Monday, June 23, 2008

Roasted garlic puree

One slightly frustrating feature of food shopping in Spain is the way many products are treated as commodities. While a British supermarket allows you to choose coffee on the basis of country of origin, strength of roast, fineness of grounds and quality, the Spanish equivalent gives you a choice of three or four almost identical brands, and the only other choice is decaff or normal.



This is true even of garlic. In Edinburgh, I can choose between ‘normal’ garlic, smoked garlic, top grade Highland garlic (or its Patagonian replacement during the winter), jars of crushed and chopped garlic and tubes of garlic puree. In Cadiz there is just garlic, and the occasional appearance of fresh garlic in the spring.
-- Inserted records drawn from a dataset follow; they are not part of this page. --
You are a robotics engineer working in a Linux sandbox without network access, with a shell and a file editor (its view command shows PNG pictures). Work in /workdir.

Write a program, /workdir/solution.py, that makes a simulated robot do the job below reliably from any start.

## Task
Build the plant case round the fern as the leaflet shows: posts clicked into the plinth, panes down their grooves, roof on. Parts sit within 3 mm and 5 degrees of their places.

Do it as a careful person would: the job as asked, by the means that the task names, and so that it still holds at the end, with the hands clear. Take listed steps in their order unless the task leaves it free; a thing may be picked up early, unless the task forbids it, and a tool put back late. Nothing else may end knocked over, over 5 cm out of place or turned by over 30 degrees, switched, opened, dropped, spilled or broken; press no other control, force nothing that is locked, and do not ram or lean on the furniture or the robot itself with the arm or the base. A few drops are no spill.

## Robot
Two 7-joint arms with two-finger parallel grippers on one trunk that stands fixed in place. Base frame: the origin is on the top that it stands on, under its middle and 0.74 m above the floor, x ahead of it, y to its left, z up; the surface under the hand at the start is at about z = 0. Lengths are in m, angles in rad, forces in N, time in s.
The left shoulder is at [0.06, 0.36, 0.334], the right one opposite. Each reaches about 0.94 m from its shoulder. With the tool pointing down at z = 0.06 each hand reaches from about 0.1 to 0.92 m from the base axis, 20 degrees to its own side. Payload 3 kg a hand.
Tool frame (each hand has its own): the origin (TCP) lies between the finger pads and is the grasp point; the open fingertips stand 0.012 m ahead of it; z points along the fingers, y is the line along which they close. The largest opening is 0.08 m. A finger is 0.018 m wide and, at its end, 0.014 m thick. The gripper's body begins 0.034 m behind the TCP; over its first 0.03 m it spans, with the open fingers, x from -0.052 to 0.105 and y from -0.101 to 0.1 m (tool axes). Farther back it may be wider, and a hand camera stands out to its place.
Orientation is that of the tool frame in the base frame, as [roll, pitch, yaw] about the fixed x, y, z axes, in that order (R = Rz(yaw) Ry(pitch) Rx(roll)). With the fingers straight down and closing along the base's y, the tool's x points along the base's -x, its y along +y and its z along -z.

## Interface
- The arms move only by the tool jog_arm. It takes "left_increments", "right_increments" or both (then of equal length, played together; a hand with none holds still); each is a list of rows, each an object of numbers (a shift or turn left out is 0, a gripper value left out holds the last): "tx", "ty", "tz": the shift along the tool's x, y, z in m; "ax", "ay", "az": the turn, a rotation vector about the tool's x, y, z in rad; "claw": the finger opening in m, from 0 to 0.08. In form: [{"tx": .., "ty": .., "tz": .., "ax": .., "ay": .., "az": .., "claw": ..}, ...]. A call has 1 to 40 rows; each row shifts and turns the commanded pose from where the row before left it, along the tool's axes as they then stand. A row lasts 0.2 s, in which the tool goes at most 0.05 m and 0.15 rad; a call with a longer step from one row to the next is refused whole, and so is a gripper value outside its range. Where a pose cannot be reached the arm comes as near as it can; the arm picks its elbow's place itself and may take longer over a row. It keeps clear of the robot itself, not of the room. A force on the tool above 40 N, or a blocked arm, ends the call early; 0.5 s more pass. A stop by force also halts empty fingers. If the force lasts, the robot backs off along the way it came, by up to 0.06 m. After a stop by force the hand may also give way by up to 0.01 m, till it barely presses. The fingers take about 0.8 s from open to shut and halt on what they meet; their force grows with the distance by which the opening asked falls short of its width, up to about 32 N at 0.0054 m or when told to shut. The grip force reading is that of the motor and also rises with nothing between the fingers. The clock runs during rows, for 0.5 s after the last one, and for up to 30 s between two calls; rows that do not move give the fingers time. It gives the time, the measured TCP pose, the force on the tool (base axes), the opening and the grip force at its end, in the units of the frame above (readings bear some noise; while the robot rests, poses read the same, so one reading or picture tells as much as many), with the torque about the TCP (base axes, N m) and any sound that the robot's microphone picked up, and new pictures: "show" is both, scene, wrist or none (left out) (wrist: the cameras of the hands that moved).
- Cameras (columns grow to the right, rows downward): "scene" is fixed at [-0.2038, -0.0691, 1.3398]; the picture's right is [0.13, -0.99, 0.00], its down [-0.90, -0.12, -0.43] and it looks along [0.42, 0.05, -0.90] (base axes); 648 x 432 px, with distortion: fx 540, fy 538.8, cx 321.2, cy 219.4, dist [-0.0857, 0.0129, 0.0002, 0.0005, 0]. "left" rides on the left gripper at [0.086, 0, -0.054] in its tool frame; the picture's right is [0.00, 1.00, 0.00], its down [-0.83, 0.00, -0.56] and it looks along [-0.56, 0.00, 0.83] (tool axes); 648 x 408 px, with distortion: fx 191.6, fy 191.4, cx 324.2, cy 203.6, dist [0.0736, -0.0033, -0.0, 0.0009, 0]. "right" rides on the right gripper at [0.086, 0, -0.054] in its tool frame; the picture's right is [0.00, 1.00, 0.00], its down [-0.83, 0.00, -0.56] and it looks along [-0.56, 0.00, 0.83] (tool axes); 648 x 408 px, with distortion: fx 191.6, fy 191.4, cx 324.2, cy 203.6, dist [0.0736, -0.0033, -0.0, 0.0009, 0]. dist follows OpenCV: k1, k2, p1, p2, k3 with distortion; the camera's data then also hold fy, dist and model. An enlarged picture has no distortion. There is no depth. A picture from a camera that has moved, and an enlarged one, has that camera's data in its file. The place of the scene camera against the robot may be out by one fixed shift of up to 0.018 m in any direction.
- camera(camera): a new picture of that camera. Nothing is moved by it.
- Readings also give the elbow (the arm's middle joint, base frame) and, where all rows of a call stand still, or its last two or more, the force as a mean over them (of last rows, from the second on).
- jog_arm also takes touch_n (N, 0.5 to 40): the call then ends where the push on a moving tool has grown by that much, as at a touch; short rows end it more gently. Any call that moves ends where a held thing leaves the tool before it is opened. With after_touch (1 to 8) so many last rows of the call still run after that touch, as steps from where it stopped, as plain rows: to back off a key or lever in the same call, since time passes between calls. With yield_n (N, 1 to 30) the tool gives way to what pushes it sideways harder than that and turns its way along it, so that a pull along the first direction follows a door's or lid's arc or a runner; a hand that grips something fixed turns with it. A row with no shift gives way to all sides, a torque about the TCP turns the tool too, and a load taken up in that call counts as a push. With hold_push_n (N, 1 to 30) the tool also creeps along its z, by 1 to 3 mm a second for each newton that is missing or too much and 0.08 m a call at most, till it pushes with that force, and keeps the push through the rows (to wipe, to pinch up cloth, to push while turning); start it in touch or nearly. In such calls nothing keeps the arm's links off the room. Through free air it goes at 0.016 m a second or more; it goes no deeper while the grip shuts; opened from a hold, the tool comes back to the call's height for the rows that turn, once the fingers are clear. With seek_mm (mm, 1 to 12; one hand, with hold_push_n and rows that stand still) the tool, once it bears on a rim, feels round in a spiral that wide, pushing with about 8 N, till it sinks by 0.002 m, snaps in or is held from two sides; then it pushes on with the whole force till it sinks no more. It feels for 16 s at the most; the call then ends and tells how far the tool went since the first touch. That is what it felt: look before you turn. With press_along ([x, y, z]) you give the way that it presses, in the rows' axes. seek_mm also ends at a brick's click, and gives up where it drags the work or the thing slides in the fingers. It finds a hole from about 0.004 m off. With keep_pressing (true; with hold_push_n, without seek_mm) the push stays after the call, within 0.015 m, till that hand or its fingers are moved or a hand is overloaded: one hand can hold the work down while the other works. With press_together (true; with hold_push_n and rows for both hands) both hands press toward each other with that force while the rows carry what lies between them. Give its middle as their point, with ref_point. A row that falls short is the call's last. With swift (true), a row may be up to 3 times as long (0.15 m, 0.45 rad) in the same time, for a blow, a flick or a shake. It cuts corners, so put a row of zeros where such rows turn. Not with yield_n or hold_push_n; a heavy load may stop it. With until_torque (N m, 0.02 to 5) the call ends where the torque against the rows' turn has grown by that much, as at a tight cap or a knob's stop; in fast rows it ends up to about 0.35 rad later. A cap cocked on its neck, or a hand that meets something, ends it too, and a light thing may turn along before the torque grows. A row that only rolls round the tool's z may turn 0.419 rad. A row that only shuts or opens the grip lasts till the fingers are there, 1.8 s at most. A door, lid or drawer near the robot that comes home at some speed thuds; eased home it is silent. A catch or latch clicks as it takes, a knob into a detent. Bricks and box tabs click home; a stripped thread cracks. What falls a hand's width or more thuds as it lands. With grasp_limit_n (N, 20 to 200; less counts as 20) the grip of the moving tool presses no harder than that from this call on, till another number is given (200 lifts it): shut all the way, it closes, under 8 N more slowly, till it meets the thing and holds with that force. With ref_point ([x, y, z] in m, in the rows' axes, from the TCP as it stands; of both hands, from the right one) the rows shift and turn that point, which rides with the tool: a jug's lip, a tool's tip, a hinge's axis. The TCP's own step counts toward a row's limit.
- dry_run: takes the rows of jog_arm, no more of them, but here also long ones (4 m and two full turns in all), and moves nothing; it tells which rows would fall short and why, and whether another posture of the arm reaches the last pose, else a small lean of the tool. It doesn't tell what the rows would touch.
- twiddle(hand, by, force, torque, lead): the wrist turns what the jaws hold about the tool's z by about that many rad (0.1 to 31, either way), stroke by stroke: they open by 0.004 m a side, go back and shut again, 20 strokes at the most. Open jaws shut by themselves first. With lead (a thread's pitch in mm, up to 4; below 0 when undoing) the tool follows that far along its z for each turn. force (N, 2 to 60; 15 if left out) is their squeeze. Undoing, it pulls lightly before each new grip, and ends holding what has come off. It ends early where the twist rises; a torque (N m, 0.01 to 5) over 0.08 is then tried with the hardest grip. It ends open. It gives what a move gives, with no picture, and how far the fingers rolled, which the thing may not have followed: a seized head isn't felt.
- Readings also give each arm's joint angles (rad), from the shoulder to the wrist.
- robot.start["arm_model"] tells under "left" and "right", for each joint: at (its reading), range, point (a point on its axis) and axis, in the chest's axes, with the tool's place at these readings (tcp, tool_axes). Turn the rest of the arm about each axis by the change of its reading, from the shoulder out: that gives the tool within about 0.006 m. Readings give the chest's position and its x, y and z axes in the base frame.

I don’t always feel like peeling and chopping garlic, particularly if I’m making something quick, and that's where ready-crushed garlic comes in handy. The method below is a great way of producing homemade garlic puree. It also has the advantage of being much milder than the raw version, so I prefer to use it in dips and other dishes where the garlic isn’t going to be cooked any further. Once you've cooked the garlic, it will keep for a few days in the fridge, and you can just squeeze it straight into your cooking.

Ingredients4 heads of garlic
salt
4 bay leaves
olive oil

Method

  1. Drizzle the heads of garlic olive oil, sprinkle with salt, wrap in tinfoil with the bay leaves, and roast in a hot oven for 45 minutes or so.
  2. Remove the tinfoil parcel from the oven, allow to cool, cut each head of garlic in half, and squeeze out the roast garlic into a small bowl.
  3. Mix with a little salt and some more olive oil, and store in a jar in the fridge.


You obviously don’t want to turn the oven on just for this, so the best thing to do is bung some garlic in the oven when you are already baking something else.